Pour Bernard Charbonneau il existe des seuils à partir desquels les mêmes causes produisent des effets qui de positifs deviennent négatifs. Plus profondément, la tendance de la société moderne à conférer une autorité sociale à la science contribue à vider l’idéal démocratique de son contenu.

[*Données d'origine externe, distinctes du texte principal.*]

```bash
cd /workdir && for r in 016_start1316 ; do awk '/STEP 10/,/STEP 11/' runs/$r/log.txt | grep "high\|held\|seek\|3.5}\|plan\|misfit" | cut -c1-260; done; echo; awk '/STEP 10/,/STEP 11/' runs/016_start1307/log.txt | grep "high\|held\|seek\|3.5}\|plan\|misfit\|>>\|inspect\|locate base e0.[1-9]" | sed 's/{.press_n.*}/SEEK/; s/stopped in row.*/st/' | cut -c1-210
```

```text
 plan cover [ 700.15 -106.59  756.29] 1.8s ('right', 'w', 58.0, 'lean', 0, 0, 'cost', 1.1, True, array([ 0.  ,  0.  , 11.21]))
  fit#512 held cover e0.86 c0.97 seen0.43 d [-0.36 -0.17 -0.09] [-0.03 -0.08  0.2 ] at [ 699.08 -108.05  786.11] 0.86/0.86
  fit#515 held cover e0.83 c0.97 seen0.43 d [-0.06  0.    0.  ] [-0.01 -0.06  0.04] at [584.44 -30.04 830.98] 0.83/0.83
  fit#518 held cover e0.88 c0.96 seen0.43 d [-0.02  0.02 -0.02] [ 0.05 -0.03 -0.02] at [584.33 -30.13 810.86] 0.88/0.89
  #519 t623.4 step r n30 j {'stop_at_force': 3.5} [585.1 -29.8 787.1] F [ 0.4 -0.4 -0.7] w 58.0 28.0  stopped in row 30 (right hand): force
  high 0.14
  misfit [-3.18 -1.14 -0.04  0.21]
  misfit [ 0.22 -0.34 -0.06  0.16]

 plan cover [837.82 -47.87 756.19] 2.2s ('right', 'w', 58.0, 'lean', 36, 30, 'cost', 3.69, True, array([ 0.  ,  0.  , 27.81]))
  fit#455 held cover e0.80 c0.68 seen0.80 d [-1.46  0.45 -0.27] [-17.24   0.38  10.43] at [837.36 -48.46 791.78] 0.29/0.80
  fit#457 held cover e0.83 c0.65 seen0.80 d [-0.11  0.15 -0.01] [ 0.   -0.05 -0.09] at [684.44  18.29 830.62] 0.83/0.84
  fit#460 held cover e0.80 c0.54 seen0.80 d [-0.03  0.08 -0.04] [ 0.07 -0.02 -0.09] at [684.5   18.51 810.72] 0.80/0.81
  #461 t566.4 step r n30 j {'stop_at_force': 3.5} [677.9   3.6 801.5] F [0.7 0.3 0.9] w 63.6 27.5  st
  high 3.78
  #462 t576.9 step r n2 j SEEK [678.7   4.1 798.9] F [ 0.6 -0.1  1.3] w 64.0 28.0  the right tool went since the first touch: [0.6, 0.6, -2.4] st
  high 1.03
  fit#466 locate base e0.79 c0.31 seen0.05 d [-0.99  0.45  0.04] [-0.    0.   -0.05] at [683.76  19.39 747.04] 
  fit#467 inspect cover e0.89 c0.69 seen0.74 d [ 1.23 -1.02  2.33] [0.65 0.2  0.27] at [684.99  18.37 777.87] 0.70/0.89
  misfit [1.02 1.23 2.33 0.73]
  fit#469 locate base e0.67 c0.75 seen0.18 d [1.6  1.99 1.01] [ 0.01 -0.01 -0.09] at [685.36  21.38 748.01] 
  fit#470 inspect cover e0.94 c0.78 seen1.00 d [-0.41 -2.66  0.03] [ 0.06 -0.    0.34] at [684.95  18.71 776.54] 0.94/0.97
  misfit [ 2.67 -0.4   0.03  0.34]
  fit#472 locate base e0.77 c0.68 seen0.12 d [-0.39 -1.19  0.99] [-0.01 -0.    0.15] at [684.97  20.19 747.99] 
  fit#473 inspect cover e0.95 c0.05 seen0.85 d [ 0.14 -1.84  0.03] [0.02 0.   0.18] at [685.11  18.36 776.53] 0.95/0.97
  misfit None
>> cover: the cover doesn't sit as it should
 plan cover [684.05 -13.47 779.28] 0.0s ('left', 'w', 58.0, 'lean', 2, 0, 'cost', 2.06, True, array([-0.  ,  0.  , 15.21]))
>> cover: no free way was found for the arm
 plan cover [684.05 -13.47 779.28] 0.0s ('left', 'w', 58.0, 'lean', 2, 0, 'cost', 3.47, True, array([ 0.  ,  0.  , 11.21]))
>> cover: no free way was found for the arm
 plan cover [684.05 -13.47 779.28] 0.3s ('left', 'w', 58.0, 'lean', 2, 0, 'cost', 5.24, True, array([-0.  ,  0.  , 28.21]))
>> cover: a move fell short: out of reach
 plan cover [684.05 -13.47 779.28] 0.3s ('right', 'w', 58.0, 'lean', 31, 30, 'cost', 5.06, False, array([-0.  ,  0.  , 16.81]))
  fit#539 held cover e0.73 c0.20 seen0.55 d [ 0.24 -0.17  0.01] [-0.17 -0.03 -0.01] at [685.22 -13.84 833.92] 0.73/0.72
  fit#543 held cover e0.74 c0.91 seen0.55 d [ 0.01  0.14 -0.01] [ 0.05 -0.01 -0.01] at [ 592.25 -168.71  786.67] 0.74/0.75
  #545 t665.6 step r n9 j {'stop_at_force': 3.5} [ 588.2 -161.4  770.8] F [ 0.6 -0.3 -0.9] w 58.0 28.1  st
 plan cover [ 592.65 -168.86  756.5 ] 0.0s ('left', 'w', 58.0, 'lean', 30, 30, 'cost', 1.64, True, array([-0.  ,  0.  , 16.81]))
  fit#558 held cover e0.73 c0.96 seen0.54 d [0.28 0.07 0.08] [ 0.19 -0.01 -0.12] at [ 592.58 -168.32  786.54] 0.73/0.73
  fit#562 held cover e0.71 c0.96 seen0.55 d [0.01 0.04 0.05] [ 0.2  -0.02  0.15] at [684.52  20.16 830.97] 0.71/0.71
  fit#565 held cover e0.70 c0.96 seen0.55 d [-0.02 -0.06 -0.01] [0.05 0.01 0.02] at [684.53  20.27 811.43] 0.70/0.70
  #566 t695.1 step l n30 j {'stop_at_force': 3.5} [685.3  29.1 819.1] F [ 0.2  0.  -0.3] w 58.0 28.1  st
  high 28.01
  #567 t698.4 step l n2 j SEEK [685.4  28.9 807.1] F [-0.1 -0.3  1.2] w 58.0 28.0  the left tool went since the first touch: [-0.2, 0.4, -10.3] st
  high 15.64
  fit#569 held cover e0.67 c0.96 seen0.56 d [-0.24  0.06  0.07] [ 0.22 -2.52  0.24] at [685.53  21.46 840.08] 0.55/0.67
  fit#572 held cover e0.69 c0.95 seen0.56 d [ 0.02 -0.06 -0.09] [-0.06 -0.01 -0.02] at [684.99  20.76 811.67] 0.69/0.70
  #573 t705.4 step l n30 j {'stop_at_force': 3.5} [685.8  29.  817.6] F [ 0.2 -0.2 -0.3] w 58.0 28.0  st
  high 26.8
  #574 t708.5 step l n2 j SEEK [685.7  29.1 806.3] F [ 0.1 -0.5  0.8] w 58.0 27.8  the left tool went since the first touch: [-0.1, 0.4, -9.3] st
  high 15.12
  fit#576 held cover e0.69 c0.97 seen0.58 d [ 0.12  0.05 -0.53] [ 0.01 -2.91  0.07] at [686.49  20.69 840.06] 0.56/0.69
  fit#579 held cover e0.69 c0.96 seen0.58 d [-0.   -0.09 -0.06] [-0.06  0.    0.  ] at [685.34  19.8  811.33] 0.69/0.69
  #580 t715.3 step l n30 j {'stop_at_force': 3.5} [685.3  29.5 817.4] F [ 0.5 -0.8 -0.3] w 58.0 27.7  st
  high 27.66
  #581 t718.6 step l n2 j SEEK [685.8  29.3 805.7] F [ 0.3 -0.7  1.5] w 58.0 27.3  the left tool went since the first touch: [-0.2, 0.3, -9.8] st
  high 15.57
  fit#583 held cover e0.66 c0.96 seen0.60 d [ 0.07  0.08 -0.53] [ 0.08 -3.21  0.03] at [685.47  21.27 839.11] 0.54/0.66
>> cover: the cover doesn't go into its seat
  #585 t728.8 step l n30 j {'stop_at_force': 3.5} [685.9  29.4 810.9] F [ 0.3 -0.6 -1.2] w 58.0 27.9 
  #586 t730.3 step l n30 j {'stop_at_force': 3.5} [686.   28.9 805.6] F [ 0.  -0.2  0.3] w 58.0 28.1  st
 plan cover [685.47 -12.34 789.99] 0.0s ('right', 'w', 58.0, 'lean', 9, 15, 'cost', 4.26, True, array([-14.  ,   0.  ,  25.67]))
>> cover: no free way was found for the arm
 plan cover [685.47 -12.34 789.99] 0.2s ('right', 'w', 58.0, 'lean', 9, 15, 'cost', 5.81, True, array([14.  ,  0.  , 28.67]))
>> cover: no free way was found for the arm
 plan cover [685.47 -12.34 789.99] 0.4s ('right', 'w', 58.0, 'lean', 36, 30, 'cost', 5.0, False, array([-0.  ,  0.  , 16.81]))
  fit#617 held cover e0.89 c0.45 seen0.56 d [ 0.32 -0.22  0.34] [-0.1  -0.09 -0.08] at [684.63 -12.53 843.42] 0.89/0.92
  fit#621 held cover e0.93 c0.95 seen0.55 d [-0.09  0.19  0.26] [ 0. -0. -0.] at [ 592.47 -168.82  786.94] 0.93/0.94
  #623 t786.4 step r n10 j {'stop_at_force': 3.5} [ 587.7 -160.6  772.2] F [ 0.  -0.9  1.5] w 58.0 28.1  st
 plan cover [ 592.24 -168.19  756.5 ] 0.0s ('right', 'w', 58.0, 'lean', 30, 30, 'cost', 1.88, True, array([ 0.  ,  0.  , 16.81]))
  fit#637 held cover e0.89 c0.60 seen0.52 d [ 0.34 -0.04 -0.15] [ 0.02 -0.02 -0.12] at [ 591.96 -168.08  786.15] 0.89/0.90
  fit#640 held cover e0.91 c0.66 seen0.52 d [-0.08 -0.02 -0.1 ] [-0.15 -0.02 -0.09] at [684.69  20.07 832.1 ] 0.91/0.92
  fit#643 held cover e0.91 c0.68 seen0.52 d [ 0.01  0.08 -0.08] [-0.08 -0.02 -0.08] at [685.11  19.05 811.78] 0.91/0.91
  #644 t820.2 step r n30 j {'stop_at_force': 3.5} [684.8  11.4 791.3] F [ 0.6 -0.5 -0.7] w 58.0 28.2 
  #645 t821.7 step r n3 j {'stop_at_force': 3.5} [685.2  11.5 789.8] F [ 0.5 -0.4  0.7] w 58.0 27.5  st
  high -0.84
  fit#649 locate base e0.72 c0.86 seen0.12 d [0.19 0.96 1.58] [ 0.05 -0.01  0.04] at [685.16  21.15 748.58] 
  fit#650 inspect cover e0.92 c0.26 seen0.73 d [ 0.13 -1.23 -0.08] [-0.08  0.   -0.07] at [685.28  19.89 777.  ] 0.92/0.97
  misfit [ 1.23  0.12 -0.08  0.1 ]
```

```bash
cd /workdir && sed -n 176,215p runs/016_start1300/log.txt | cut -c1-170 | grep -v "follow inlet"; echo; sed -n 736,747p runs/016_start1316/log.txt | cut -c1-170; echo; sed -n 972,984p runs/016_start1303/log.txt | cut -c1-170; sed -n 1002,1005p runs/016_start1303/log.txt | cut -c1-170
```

Il serait donc intéressant d’examiner dans quelle mesure des mouvements collectifs contemporains permettent de répondre de manière viable - voire généralisable - à ces trois défis.
A rebours des logiques étatiques, est-il possible de mettre en place localement des modes d’action et d’auto organisation qui aient un effet global ? Des mouvements sociaux arrivent-ils à donner un contenu viable à l’idée d’un fédéralisme des régions que Bernard Charbonneau soutenait avec Denis de Rougemont dans les années trente ?
Qu’en est-il des essais de relocaliser l’économie ? Les tentatives pour produire, consommer, épargner, échanger, se déplacer autrement produisent-elles autre chose que des ghettos conviviaux ? Dans quelle mesure en résulte-t-il des formes de production et d'échanges moins centralisées et formelles, comment apprécier leur efficacité ? Les outils de l’économie solidaire permettent-ils de comprendre ces expériences ?

 

[5 ] CHARBONNEAU Bernard, 1995, "Penser la Terre", Autrement, n° 152.